By Erik Sofge
Spectators look at a Pomona, California, scene where bricks collapsed into an alley from an unoccupied building during a magnitude 5.4 earthquake on July 29th. (Photograph by David McNew/Getty Images)
Yesterday morning, Los Angeles dodged another bullet. The earthquake that originated near Chino Hills, roughly 35 miles east of downtown L.A., was powerful enough to rattle homes and damage a hotel near the epicenter. But with a magnitude of 5.4, it was classified by the United States Geological Survey (USGS) as a moderate quake—one of 39 such events in the country this year. A moderate earthquake could pose a serious threat in some regions, particularly in places like New York City, where many brownstones were built more than a century ago. In Southern California, where seismic upheaval is practically routine, this quake left few signs of its passage.
“Engineered structures are meant to withstand a 5.4 earthquake,” says Jamie Steidl, a research seismologist at the University of California at Santa Barbara’s Institute for Crustal Studies. “Even non-engineered, old, unreinforced masonry structures should still be okay. There’s lots of old stuff in Long Beach, and in some of these cities that have been around awhile—older brick buildings that aren’t reinforced. But at this magnitude, we’re not even pushing what the building code was 80 years ago.” The quake preparedness of Los Angeles was put to the test yesterday, but only barely.
The Chino Hills event, minor as it may have been, was a reminder of the United States’ earthquake vulnerability. In Japan and Mexico, researchers have developed earthquake early warning systems, which can detect seismic activity and trigger a sequence of automated responses. This is a frantic sort of race, since the waves created by an earthquake propagate at some 3 kilometers, or nearly 2 miles, per second. In Japan, where quakes tend to start in offshore subduction zones, some areas would have a minute or more to prepare for the worst. “There’s a whole bunch you can do in 60 seconds,” says Thomas Jordan, director of the Southern California Earthquake Center (SCEC). “Shutting off gas mains. Conditioning the electrical grid for what’s going to happen. In hospital situations, especially during surgery, there’s a lot you can do.”

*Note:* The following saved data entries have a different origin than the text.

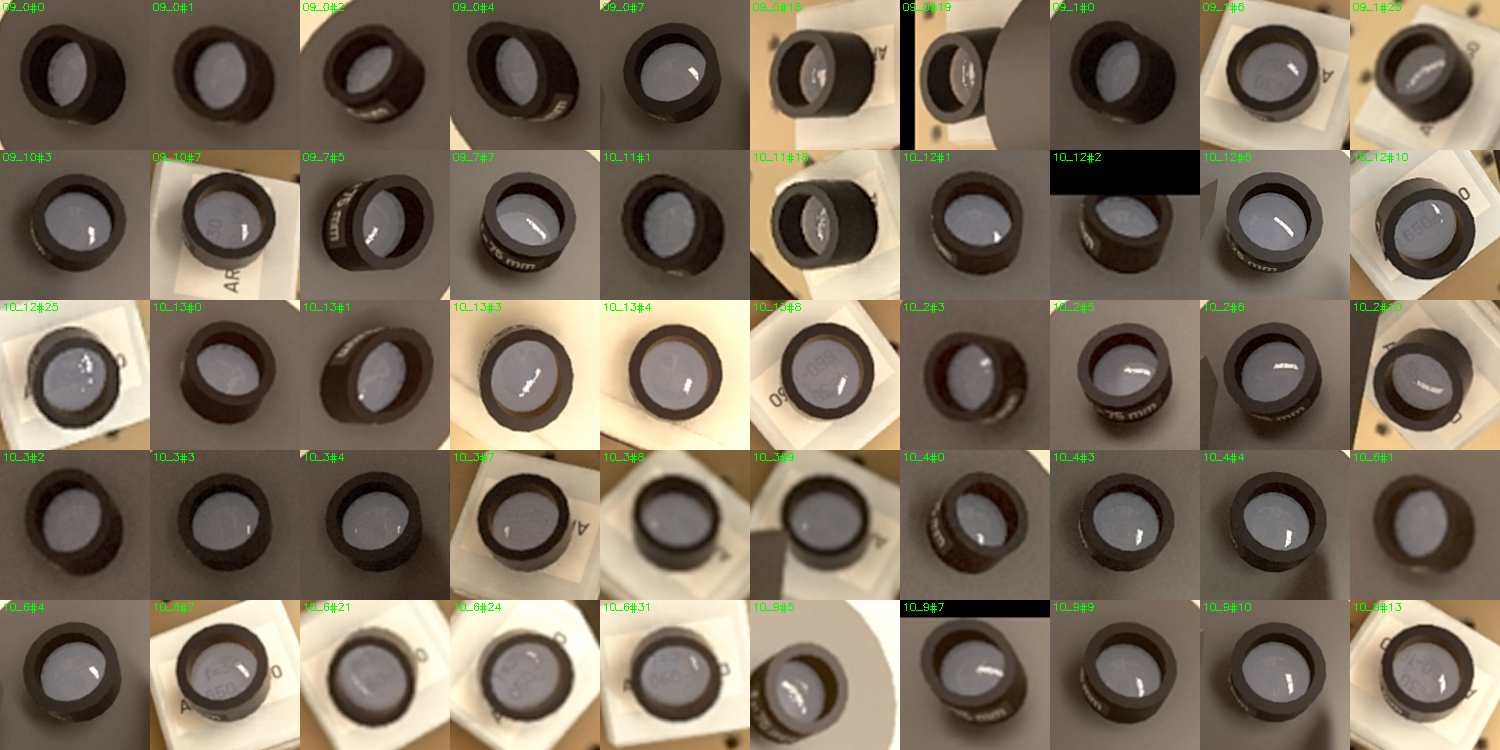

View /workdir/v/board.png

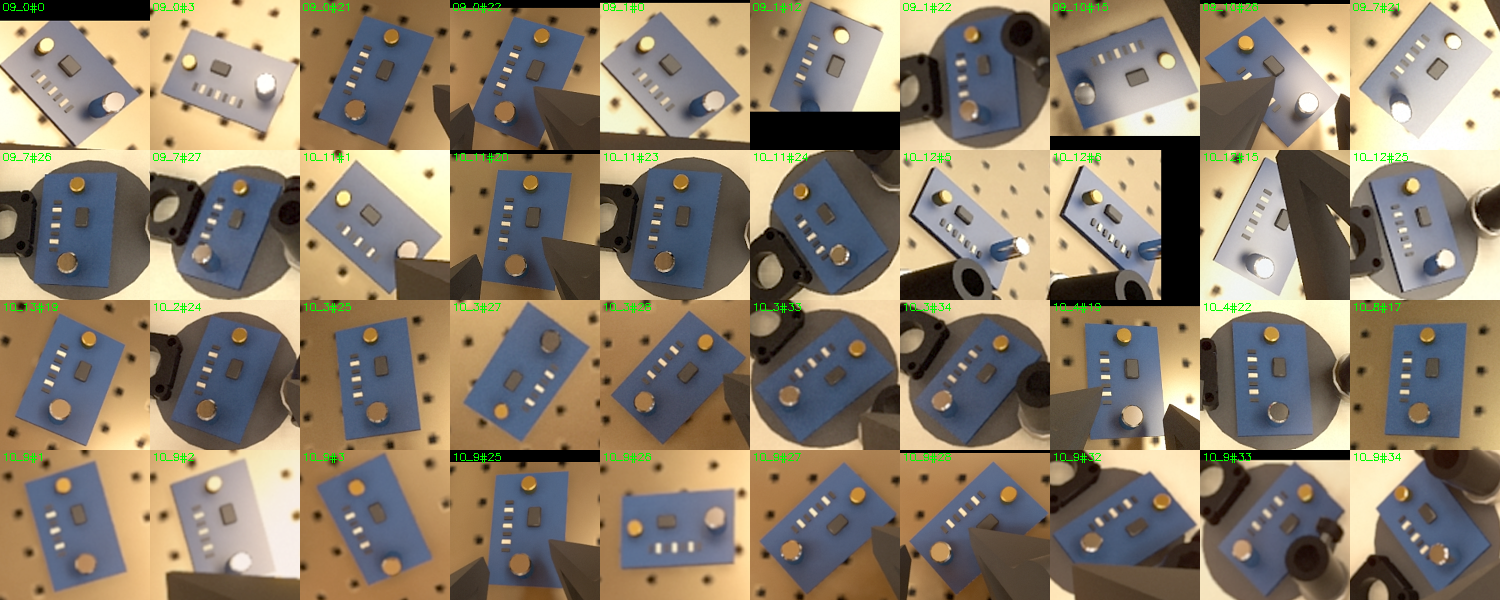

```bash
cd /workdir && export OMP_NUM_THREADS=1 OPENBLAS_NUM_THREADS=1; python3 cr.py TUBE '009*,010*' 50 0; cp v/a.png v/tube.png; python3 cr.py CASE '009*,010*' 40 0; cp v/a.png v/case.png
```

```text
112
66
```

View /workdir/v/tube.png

So far, Japan’s early warning system hasn’t done very much—it failed to detect the country’s last two moderate quakes. But in the United States, the outlook is even worse, since no such earthquake early warning system exists, though some preliminary research is underway. “Right now, we’re just fiddling with the concepts,” says Jordan. “We’re not into operational testing, yet.” Coincidentally, says Jordan, a Caltech team reported that its experimental detection gear had been off-line when the Chino Hills earthquake hit.

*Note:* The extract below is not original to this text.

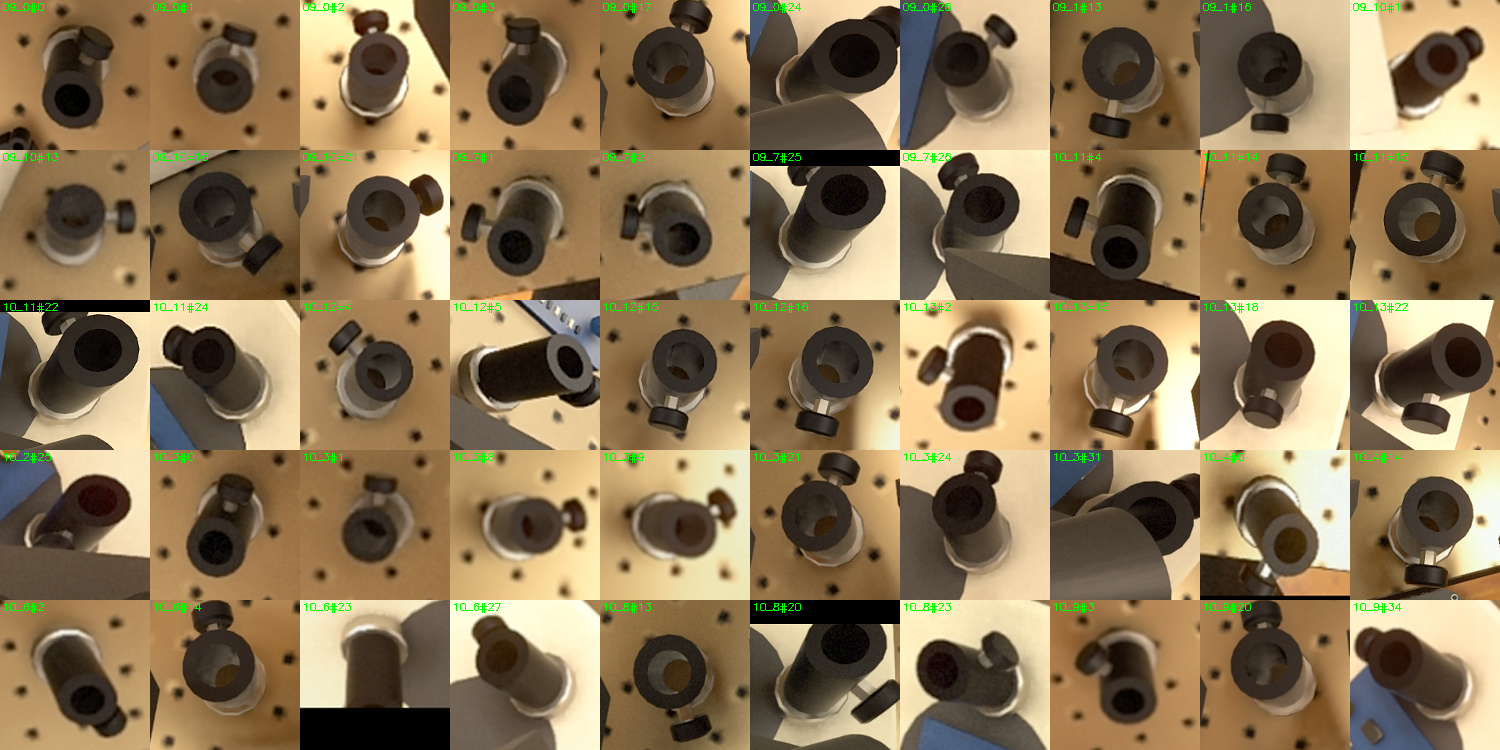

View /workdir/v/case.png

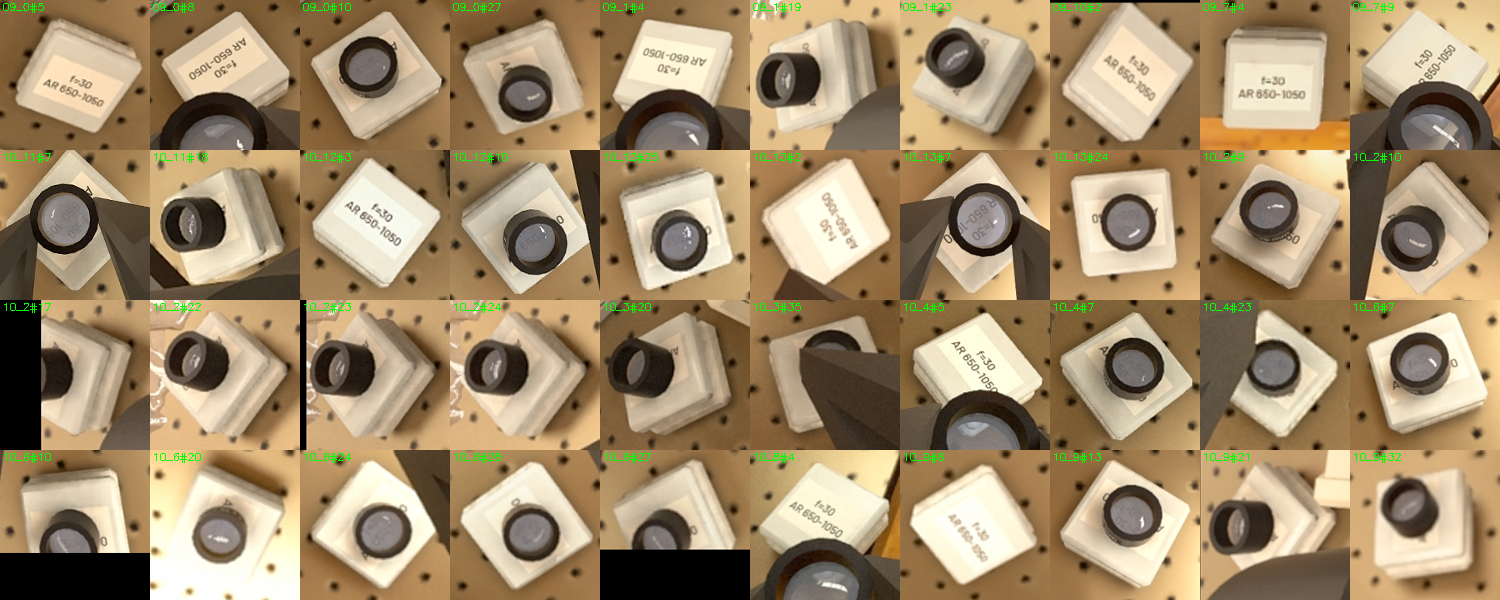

Realistically, however, if the recent quake had been severe, closer to the 6.7 magnitude that the USGS says is almost certain to hit the state in the next few decades, an earthquake early warning system wouldn’t have helped. The quake simply occurred too close to Los Angeles, with the ground-shaking waves hitting the city in less than 20 seconds. That’s why most of the research into early warning is focused on the San Andreas fault, which can produce earthquakes as close as 40 km (25 miles) from L.A., or as far as 200 km (nearly 125 miles) south of the city. With enough distance, a system-wide alert becomes viable. “Think of an earthquake as a cascade of events,” Jordan says. “They can generate tsunamis, which take some time to hit. Fire following earthquakes, that’s one of the biggest problems you can have. So you get the firetrucks ready, the station doors open. If you know what is happening, you can begin to prepare for what is going to happen later in that cascade.”
As limited as an earthquake early warning detection might be, the potential benefits—particularly in Southern California—seem clear. “It’s something we should be pushing a lot harder than we’re pushing. And we’ve fallen behind other countries. We’ve been a little remiss, to be honest,” Jordan says. He believes a system could be up and running in California in five years, at the earliest. That’s assuming that government agencies like the National Science Foundation and the USGS greenlight additional funding for research. Unfortunately, Jordan thinks it could take a large disaster to make that happen.
In the meantime, the SCEC is helping to prepare for just such a disaster, with the United States’ largest earthquake drill. Scheduled for this November, the Great Southern California Shakeout will test the region’s response to a simulated 7.8 magnitude quake at the southern end of the San Andreas fault. Using supercomputers, seismologists have created a scenario that calculates where the most severe damage would occur, how many fires might be started, and how many lives could be lost. The event will include at least 5 million participants throughout the region, from schools and firefighters to agencies like FEMA. “In a recent meeting, the L.A. County Fire Chief told us, ‘We’ve never really thought this through,’” Jordan says. “A lot of the standard operation procedures wouldn’t apply. That’s what we learned from Katrina. A big enough hammer blow shatters the system. We want to make sure that when that hammer comes down this time, and it’s going to come, the system doesn’t break.”